As a broadcast journalist in the United States, Sta. Romana served as ABC News's China correspondent from the 1980s until 2011. In 2000, he and his ABC team won a News and Documentary Emmy Award.

==Early life==
Born in Manila, Sta. Romana was the grandson of Senator Santiago Lucero, for whom he was named.

==Activism and exile==
As a young man, Sta. Romana studied at De La Salle University and was active in the anti-government demonstrations known as the First Quarter Storm in early 1970, as well as the Diliman Commune at the University of the Philippines (UP) in February 1971. As a student, he visited the People's Republic of China in August 1971 as the head of a Philippine youth delegation. However, that same month, Philippine President Ferdinand Marcos began issuing arrest warrants against those potentially involved in the Plaza Miranda bombing, including student activists such as Romana, and thus he was forced to stay in China along with Jaime FlorCruz and Diliman Commune leader Ericson Baculinao. Due to his exile, he was unable to finish his master's degree in economics at UP. During their time in China, Romana and Baculinao moved from Hunan to Beijing to study Mandarin at the Beijing Language Institute (now Beijing Language and Culture University), with Romana later becoming a translation editor.

In March 1986, in the aftermath of the People Power Revolution that ousted President Marcos and his family from power, both Sta. Romana and Baculinao managed to return to the Philippines after 15 years of exile in China.
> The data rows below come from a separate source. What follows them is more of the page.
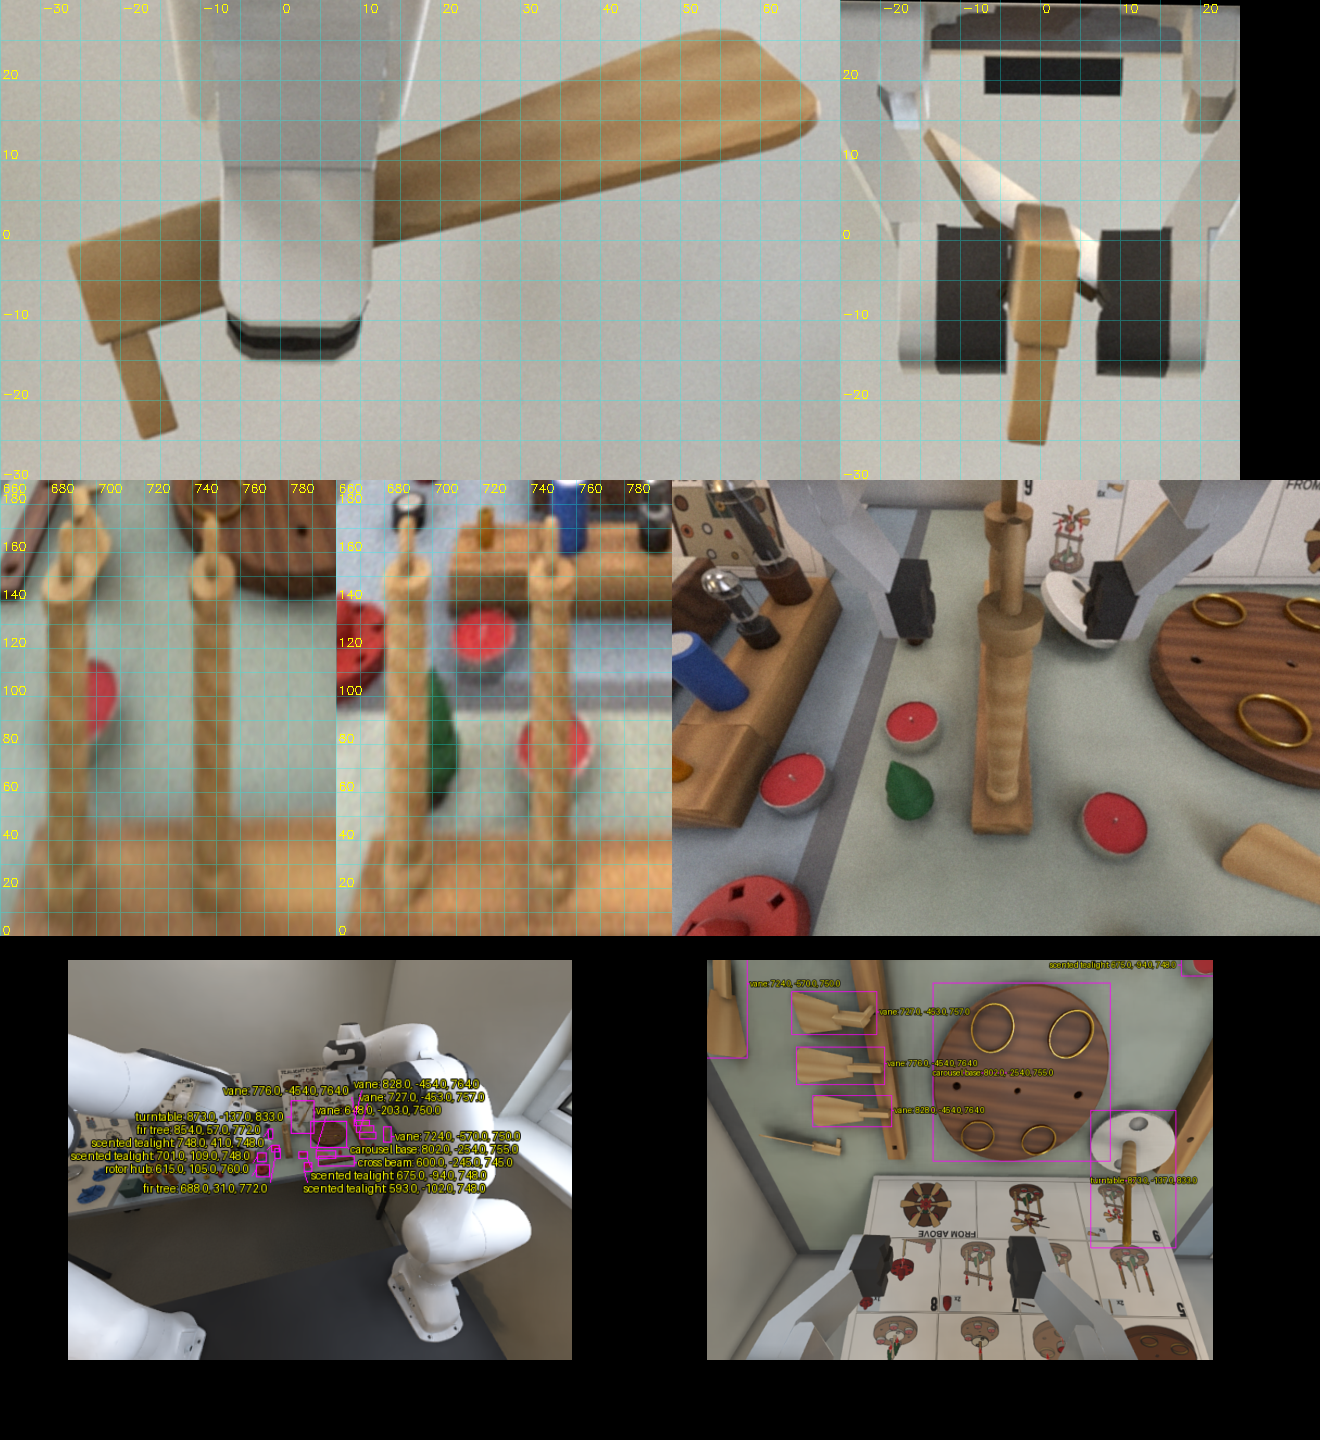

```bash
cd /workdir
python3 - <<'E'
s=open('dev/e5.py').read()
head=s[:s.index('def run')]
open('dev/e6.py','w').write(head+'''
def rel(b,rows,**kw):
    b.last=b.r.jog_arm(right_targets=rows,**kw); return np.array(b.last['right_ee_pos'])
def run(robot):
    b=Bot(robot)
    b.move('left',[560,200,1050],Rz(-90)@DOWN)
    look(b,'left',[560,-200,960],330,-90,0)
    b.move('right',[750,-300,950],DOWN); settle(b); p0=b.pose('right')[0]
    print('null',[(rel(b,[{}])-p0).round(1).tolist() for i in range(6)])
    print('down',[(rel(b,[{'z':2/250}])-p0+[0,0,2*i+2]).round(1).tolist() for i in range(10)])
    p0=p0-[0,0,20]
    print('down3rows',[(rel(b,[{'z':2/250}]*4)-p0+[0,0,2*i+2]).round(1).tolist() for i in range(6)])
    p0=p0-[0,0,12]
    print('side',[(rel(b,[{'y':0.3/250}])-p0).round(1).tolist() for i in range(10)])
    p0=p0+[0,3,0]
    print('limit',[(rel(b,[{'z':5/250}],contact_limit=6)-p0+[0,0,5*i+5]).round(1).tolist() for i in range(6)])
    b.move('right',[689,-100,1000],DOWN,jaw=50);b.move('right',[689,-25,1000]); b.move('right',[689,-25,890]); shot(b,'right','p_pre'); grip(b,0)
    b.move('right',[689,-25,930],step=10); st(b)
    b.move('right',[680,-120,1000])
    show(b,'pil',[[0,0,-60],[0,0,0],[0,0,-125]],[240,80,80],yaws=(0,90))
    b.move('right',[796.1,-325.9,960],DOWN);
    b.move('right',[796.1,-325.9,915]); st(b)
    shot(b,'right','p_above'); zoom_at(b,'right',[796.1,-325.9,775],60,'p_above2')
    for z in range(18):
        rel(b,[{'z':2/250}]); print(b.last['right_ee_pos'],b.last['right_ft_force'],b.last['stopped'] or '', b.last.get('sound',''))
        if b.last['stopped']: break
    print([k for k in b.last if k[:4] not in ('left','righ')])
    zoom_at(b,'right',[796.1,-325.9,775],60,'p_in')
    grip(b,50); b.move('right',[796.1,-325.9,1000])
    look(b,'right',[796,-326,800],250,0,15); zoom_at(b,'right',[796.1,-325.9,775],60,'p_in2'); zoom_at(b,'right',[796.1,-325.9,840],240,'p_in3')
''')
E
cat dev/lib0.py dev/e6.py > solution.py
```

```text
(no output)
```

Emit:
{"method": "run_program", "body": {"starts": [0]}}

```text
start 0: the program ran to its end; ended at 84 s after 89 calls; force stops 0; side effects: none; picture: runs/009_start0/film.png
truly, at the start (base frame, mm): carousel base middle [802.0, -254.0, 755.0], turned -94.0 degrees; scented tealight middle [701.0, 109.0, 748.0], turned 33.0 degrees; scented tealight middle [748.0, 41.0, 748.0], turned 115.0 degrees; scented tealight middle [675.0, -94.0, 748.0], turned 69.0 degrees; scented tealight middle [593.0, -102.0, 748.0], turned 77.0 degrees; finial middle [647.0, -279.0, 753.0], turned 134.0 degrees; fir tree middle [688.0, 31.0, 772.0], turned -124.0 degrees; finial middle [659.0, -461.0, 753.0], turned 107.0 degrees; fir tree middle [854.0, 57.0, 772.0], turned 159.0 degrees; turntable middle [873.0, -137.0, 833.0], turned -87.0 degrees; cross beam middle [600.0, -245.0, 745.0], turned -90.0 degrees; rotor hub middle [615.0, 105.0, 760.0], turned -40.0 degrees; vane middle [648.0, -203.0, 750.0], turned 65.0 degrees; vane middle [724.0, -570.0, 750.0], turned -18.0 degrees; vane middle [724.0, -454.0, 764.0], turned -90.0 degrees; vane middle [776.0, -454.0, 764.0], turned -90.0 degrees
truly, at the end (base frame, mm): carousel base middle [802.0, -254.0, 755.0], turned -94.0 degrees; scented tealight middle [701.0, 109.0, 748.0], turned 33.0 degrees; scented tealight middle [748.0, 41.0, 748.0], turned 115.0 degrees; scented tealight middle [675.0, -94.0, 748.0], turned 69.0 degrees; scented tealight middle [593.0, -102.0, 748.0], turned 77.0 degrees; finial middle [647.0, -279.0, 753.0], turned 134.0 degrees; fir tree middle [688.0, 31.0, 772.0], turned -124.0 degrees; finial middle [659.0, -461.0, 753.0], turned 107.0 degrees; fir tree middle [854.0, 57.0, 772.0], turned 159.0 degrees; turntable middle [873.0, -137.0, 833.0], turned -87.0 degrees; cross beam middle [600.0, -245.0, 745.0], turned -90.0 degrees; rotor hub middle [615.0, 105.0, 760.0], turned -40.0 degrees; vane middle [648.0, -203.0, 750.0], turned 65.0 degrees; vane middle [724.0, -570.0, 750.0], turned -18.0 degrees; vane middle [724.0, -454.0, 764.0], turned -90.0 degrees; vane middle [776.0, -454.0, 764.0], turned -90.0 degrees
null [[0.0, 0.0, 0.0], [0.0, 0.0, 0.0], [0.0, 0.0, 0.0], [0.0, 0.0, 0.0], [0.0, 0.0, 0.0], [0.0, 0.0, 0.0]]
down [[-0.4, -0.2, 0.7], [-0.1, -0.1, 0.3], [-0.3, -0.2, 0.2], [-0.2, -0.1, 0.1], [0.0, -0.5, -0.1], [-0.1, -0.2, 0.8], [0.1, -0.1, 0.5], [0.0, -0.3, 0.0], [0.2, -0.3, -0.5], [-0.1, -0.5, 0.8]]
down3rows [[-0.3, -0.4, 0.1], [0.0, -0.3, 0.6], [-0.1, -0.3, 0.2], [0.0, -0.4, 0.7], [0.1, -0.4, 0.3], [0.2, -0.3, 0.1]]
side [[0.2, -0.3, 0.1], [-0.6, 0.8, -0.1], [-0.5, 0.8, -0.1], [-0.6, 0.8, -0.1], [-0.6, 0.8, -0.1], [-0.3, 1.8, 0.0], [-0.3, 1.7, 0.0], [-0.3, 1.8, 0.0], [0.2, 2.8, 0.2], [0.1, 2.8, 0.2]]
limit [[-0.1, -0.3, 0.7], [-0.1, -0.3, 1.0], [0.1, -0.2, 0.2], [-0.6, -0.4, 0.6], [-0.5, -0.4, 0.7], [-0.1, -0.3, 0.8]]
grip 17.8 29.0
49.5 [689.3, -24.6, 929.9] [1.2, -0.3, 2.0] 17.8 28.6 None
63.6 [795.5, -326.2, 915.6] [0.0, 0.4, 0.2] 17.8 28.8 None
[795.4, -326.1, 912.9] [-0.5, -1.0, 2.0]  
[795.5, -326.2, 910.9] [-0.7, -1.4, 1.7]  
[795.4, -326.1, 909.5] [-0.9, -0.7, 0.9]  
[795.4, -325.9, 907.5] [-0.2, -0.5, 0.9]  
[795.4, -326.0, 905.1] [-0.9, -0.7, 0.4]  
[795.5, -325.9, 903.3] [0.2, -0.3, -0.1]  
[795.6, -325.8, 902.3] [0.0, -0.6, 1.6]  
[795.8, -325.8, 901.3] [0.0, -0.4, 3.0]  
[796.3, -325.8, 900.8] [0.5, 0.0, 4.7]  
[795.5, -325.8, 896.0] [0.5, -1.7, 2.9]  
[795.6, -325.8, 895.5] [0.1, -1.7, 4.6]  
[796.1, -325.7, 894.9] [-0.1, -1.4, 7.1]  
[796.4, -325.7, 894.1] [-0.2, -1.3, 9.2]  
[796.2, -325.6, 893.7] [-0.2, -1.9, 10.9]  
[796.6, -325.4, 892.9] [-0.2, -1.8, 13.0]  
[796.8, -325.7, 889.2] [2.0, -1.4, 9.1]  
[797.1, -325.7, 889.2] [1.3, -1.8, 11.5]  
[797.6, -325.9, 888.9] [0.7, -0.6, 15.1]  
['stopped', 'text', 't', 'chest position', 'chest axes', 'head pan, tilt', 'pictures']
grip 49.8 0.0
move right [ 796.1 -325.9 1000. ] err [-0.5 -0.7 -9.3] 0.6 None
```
In 1987, Sta. Romana went to the Fletcher School of Law and Diplomacy at Tufts University in the United States to pursue a master's degree in international relations. After graduation, due to the continued instability in the Philippines, Sta. Romana returned to China. From 1989 to 2010, Romana served as a long-term reporter for the American Broadcasting Company (ABC) in Beijing. In 2011, Sta. Romana returned to the Philippines and joined the Philippine Rural Reconstruction Movement in 2012.

==Ambassador to China==
On September 28, 2016, Sta. Romana was appointed by President Rodrigo Duterte as the Philippine ambassador to China, with concurrent accreditation to North Korea and Mongolia. His appointment came amidst the Philippines' growing alignment with China under Duterte's presidency. Sta. Romana presented his credentials in March of the following year. He "played a key role in repairing once-tattered bilateral relations".

==Death==
On April 18, 2022, Sta. Romana died of illness while undergoing quarantine for COVID-19 in Huangshan, Anhui Province while serving as the ambassador to China, at the age of 74. After his death, he was described as "an old friend of the Chinese people", and was succeeded by Jaime FlorCruz, a former activist who had previously went into exile in China alongside Sta. Romana in 1971.